(UFU - 2012)
Em primeiro lugar, é claro que, com a expressão “ser segundo a potência e o ato”, indicam-se dois modos de ser muito diferentes e, em certo sentido, opostos. Aristóteles, de fato, chama o ser da potência até mesmo de não-ser, no sentido de que, com relação ao ser-em-ato, o ser-em-potência é não-ser-em-ato.
REALE, Giovanni. História da Filosofia Antiga. Vol. II. Trad. de Henrique Cláudio de Lima Vaz e Marcelo Perine. São Paulo: Loyola, 1994, p. 349.
A partir da leitura do trecho acima e em conformidade com a Teoria do Ato e Potência de Aristóteles, assinale a alternativa correta.
Para Aristóteles, ser-em-ato é o ser em sua capacidade de se transformar em algo diferente dele mesmo, como, por exemplo, o mármore (ser-em-ato) em relação à estátua (ser-em-potência).
Segundo Aristóteles, a teoria do ato e potência explica o movimento percebido no mundo sensível. Tudo o que possui matéria possui potencialidade (capacidade de assumir ou receber uma forma diferente de si), que tende a se atualizar (assumindo ou recebendo aquela forma).
Para Aristóteles, a bem da verdade, existe apenas o ser-em-ato.

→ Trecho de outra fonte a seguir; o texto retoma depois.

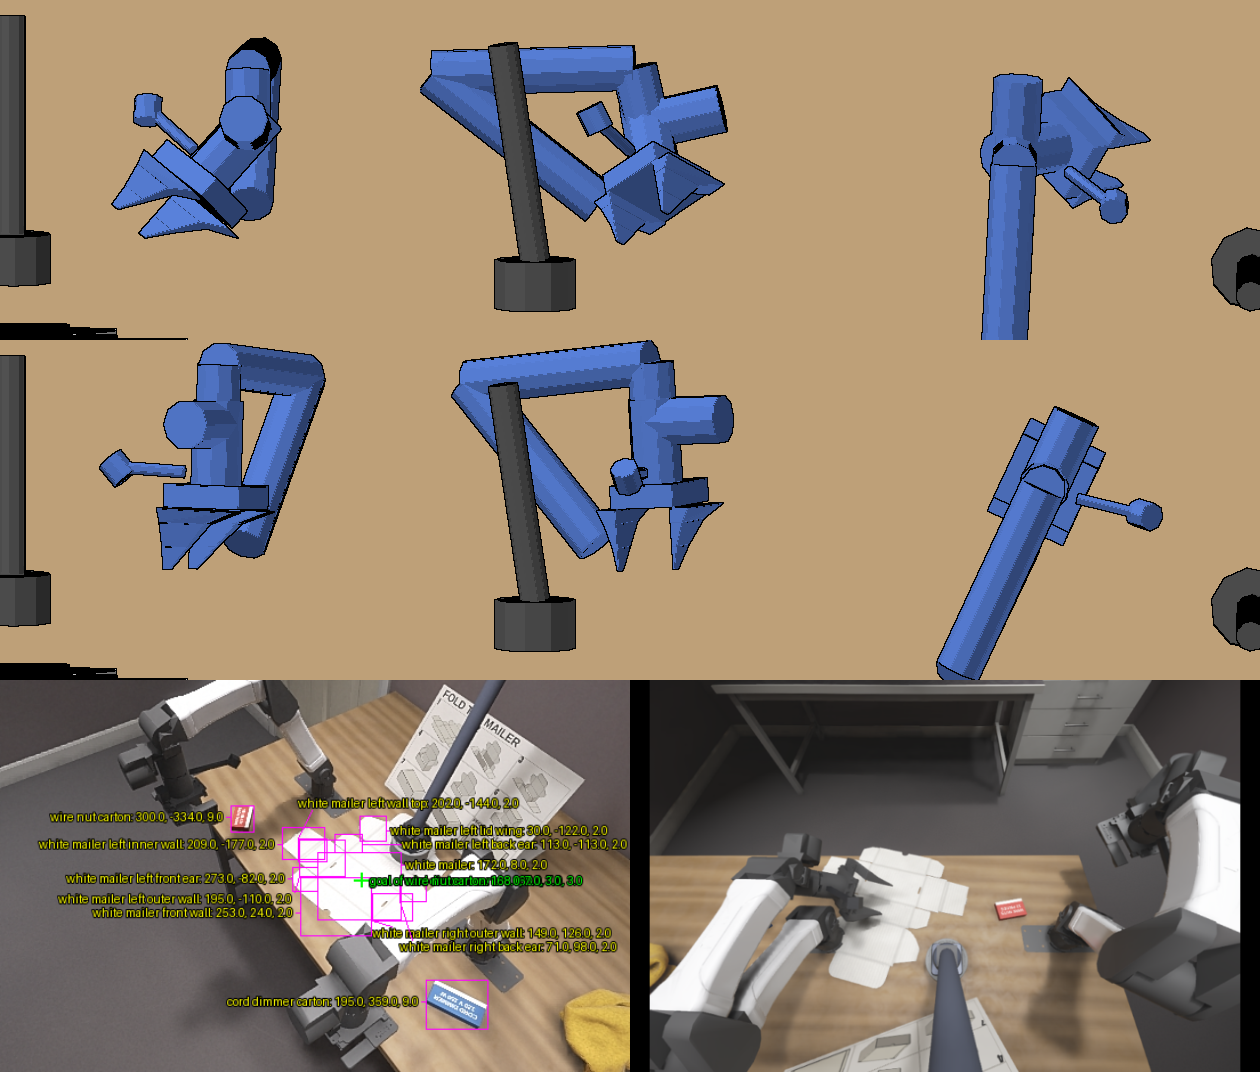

Isto ocorre porque o movimento verificado no mundo material é apenas ilusório, e o que existe é sempre imutável e imóvel.
Segundo Aristóteles, o ato é próprio do mundo sensível (das coisas materiais) e a potência se encontra tão-somente no mundo inteligível, apreendido apenas com o intelecto.
Gabarito:
Segundo Aristóteles, a teoria do ato e potência explica o movimento percebido no mundo sensível. Tudo o que possui matéria possui potencialidade (capacidade de assumir ou receber uma forma diferente de si), que tende a se atualizar (assumindo ou recebendo aquela forma).
b) Correta. Segundo Aristóteles, a teoria do ato e potência explica o movimento percebido no mundo sensível. Tudo o que possui matéria possui potencialidade (capacidade de assumir ou receber uma forma diferente de si), que tende a se atualizar (assumindo ou recebendo aquela forma).
A noção de potência, o vir-a-ser, está ligada a ideia daquilo que tem a capacidade de mudança para algo, saindo de um estado e tornando-se outro, segundo uma forma, de modo que, sendo algo, não era outro, uma medida de não-ser. A matéria é o substrato que recebe a transformação, isto é, trans-formação, um movimento segunda uma forma definida. O ser-em-ato é expresso pela forma, que não pode mudar.
a) Incorreta. Para Aristóteles, ser-em-ato é o ser em sua capacidade de se transformar em algo diferente dele mesmo, como, por exemplo, o mármore (ser-em-ato) em relação à estátua (ser-empotência).
A sentença está totalmente errada, pois a atualidade demonstra aquilo que não está em movimento, em seu estado perfeito, já acabado, e a potencialidade aquilo que tem a capacidade de ser algo. O mármore é o ser-em-potência, um substrato ou uma matéria-prima que tem a potencialidade de tornar-se uma estátua; a estátua, já pronta, é o ser-em-ato, um substrato que recebe uma forma.
c) Incorreto. Para Aristóteles, a bem da verdade, existe apenas o ser-em-ato. Isto ocorre porque o movimento verificado no mundo material é apenas ilusório, e o que existe é sempre imutável e imóvel.
Essa noção é associada ao eleata Zenão, não a Aristóteles. Segundo este último, o movimento é a passagem de potência ao ato, porém o que move não pode mover a si mesmo, de modo que há um único princípio imutável, o motor imóvel, que move todas as coisas.
d) Incorreto. Segundo Aristóteles, o ato é próprio do mundo sensível (das coisas materiais) e a potência se encontra tão-somente no mundo inteligível, apreendido apenas com o intelecto.
Essa sentença é totalmente falsa. Para Aristóteles, a potência está associada à matéria e o ato ao princípio de inteligibilidade na matéria, tendo em mente o hilemorfismo aristótelico: a matéria e a forma não estão separadas, mas unidas, de modo que não se pode compreender a forma como em Platão, separada do objeto.